Our information suggests that SpareBank 1 SMN insiders own under 1% of the company. It is a pretty big company, so it would be possible for board members to own a meaningful interest in the company, without owning much of a proportional interest. In this case, they own around øre80m worth of shares (at current prices). Arguably, recent buying and selling is just as important to consider. You can click here to see if insiders have been buying or selling.

General Public Ownership

The general public, mostly retail investors, hold a substantial 56% stake in MING, suggesting it is a fairly popular stock. This size of ownership gives retail investors collective power. They can and probably do influence decisions on executive compensation, dividend policies and proposed business acquisitions.

Next Steps:

I find it very interesting to look at who exactly owns a company.
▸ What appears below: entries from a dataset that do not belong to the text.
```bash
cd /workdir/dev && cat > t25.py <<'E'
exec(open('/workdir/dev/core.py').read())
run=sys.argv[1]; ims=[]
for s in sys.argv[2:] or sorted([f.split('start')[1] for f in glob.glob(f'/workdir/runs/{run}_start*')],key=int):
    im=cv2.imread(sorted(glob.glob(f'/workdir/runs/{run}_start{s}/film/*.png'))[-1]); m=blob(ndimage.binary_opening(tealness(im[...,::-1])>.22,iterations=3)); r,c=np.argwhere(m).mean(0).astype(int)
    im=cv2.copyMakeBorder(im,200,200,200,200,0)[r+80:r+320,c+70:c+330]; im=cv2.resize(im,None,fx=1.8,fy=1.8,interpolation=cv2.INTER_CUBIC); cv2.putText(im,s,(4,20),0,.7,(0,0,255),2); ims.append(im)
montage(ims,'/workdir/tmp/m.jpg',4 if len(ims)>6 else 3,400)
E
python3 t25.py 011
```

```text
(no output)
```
But to truly gain insight, we need to consider other information, too.

I like to dive deeper into how a company has performed in the past. You can access this interactive graph of past earnings, revenue and cash flow, for free .

But ultimately it is the future, not the past, that will determine how well the owners of this business will do. Therefore we think it advisable to take a look at this free report showing whether analysts are predicting a brighter future.

NB: Figures in this article are calculated using data from the last twelve months, which refer to the 12-month period ending on the last date of the month the financial statement is dated. This may not be consistent with full year annual report figures.

We aim to bring you long-term focused research analysis driven by fundamental data. Note that our analysis may not factor in the latest price-sensitive company announcements or qualitative material.

If you spot an error that warrants correction, please contact the editor at editorial-team@simplywallst.com. This article by Simply Wall St is general in nature. It does not constitute a recommendation to buy or sell any stock, and does not take account of your objectives, or your financial situation. Simply Wall St has no position in the stocks mentioned. Thank you for reading.